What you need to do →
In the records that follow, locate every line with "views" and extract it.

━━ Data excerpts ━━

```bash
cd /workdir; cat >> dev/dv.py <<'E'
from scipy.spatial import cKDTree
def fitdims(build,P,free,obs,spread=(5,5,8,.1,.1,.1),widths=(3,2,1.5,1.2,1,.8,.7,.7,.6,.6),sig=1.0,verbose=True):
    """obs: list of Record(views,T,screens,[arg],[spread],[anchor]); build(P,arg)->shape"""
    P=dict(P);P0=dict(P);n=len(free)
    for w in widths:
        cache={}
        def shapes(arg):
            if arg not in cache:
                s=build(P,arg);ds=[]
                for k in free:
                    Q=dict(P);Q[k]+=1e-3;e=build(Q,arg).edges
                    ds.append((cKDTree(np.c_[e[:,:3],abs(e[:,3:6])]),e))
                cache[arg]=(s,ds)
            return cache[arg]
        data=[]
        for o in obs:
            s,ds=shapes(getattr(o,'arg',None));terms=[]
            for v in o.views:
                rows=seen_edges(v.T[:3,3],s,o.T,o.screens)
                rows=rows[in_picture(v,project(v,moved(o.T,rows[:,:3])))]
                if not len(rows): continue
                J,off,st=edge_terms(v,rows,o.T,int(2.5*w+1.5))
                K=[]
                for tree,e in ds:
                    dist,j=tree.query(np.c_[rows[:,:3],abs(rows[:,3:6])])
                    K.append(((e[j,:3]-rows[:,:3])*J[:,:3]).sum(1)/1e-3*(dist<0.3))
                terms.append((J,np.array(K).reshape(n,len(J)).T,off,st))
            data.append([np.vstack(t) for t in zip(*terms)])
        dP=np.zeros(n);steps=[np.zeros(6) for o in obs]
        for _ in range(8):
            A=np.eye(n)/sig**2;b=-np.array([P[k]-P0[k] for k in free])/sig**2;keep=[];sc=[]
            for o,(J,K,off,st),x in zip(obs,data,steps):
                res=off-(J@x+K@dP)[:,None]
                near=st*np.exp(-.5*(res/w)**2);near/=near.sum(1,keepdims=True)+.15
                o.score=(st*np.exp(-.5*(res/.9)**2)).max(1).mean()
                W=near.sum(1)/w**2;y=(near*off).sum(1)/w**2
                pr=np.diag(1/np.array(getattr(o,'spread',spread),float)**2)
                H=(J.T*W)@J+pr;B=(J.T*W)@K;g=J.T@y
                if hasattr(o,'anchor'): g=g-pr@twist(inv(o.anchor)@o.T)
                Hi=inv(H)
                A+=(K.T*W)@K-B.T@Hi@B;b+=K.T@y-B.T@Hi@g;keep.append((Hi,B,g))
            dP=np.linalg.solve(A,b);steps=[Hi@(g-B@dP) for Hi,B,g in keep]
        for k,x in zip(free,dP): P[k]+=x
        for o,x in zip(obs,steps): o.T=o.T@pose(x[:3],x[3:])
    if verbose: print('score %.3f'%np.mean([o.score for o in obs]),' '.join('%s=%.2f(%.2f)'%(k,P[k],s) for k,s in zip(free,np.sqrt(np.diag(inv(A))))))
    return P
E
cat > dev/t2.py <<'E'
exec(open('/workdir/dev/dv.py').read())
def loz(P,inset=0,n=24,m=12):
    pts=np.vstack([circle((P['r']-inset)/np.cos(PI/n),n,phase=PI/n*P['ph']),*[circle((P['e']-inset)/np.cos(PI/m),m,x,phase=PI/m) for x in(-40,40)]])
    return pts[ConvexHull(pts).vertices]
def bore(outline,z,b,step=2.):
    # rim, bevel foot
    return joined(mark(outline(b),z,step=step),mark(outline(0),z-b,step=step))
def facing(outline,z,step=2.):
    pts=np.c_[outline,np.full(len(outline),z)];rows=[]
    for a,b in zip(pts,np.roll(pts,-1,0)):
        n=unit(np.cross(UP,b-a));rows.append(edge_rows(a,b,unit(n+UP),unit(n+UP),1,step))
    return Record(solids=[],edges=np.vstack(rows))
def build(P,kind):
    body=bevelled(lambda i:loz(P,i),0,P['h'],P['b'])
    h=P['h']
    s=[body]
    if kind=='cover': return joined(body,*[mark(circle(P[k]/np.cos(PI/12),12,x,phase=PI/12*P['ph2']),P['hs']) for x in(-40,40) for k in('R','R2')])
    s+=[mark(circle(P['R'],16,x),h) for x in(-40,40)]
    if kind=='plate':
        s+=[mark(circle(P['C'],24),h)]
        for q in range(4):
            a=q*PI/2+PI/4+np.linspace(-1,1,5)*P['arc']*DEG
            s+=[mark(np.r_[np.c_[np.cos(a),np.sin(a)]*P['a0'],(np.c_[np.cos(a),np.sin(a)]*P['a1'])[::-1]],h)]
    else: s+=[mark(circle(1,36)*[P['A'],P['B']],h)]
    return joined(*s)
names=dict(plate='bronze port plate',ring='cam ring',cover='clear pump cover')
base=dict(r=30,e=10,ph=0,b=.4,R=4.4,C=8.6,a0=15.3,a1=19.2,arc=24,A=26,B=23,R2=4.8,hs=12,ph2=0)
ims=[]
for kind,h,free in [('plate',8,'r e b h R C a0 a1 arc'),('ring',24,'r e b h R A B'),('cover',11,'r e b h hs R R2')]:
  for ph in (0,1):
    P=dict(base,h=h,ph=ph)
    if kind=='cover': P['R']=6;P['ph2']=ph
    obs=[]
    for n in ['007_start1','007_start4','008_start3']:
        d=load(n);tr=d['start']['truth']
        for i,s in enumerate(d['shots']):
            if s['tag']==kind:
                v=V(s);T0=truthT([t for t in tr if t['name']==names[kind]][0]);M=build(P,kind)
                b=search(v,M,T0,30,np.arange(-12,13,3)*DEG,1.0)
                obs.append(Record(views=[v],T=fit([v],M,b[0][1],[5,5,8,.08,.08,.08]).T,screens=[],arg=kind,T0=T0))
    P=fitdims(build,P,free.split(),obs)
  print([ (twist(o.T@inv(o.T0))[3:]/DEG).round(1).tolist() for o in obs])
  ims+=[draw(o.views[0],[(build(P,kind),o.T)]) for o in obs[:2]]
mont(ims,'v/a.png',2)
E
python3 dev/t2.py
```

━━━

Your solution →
    """obs: list of Record(views,T,screens,[arg],[spread],[anchor]); build(P,arg)->shape"""
            for v in o.views:
                obs.append(Record(views=[v],T=fit([v],M,b[0][1],[5,5,8,.08,.08,.08]).T,screens=[],arg=kind,T0=T0))
  ims+=[draw(o.views[0],[(build(P,kind),o.T)]) for o in obs[:2]]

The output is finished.